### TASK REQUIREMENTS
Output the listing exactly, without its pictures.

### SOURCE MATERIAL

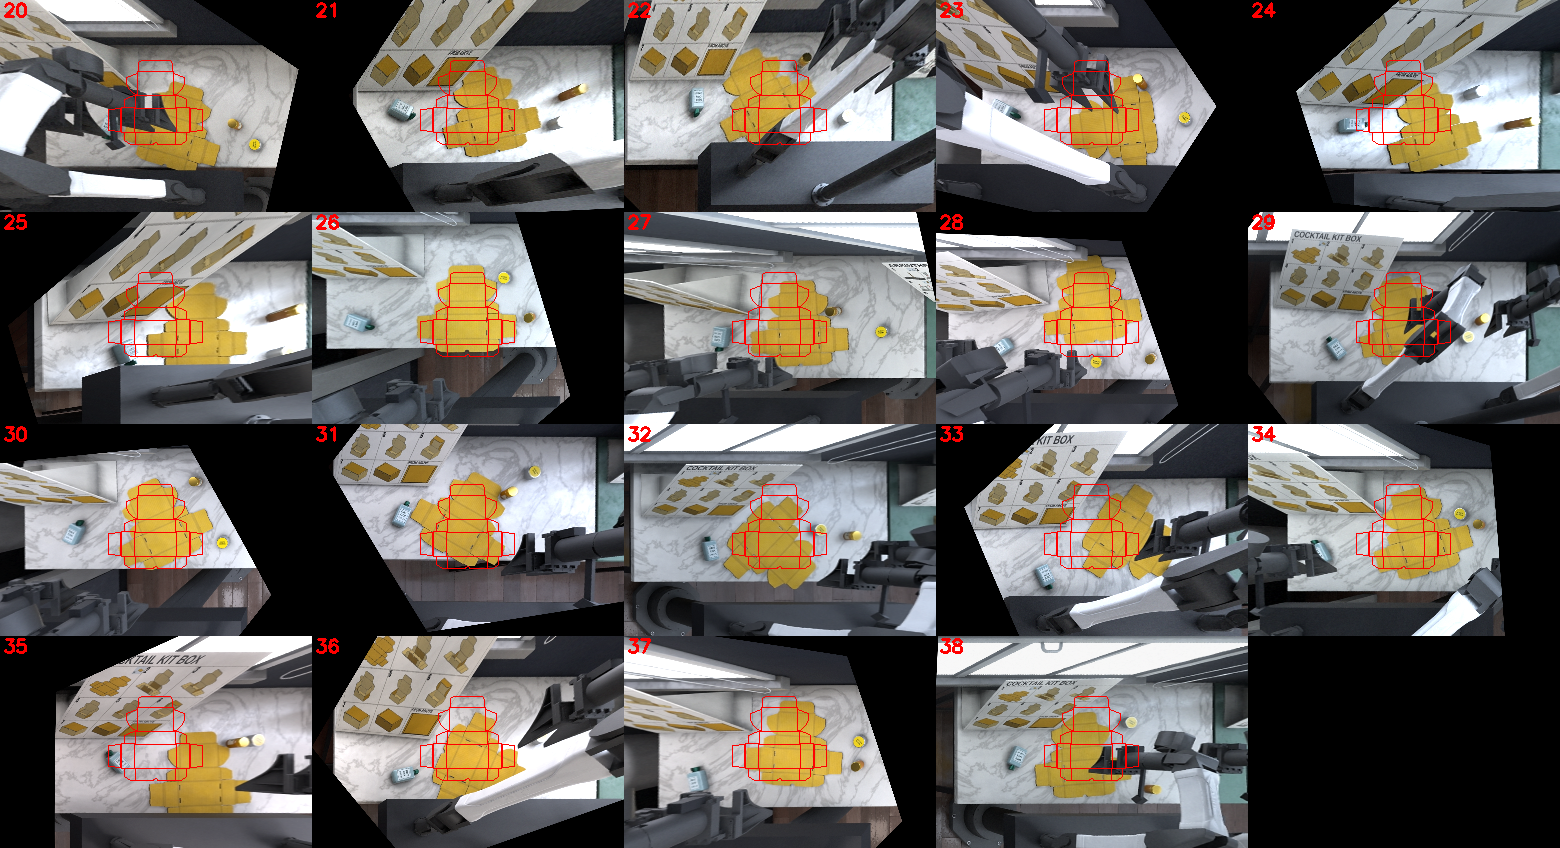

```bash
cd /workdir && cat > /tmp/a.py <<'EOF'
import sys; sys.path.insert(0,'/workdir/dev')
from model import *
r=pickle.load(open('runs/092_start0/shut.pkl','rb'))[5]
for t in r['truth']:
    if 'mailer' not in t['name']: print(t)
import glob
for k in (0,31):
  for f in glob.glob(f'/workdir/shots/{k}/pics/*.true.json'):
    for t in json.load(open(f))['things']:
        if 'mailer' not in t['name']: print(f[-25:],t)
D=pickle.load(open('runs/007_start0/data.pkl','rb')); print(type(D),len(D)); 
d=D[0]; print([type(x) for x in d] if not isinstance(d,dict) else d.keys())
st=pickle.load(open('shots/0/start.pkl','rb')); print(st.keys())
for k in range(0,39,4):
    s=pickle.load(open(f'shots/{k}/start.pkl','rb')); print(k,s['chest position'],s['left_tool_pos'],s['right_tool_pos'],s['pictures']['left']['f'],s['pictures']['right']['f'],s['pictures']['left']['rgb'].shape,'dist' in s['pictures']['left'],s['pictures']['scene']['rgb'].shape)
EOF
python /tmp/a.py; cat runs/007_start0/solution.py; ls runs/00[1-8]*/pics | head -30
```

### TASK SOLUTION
```bash
cd /workdir && cat > /tmp/a.py <<'EOF'
import sys; sys.path.insert(0,'/workdir/dev')
from model import *
r=pickle.load(open('runs/092_start0/shut.pkl','rb'))[5]
for t in r['truth']:
    if 'mailer' not in t['name']: print(t)
import glob
for k in (0,31):
  for f in glob.glob(f'/workdir/shots/{k}/pics/*.true.json'):
    for t in json.load(open(f))['things']:
        if 'mailer' not in t['name']: print(f[-25:],t)
D=pickle.load(open('runs/007_start0/data.pkl','rb')); print(type(D),len(D)); 
d=D[0]; print([type(x) for x in d] if not isinstance(d,dict) else d.keys())
st=pickle.load(open('shots/0/start.pkl','rb')); print(st.keys())
for k in range(0,39,4):
    s=pickle.load(open(f'shots/{k}/start.pkl','rb')); print(k,s['chest position'],s['left_tool_pos'],s['right_tool_pos'],s['pictures']['left']['f'],s['pictures']['right']['f'],s['pictures']['left']['rgb'].shape,'dist' in s['pictures']['left'],s['pictures']['scene']['rgb'].shape)
EOF
python /tmp/a.py; cat runs/007_start0/solution.py; ls runs/00[1-8]*/pics | head -30
```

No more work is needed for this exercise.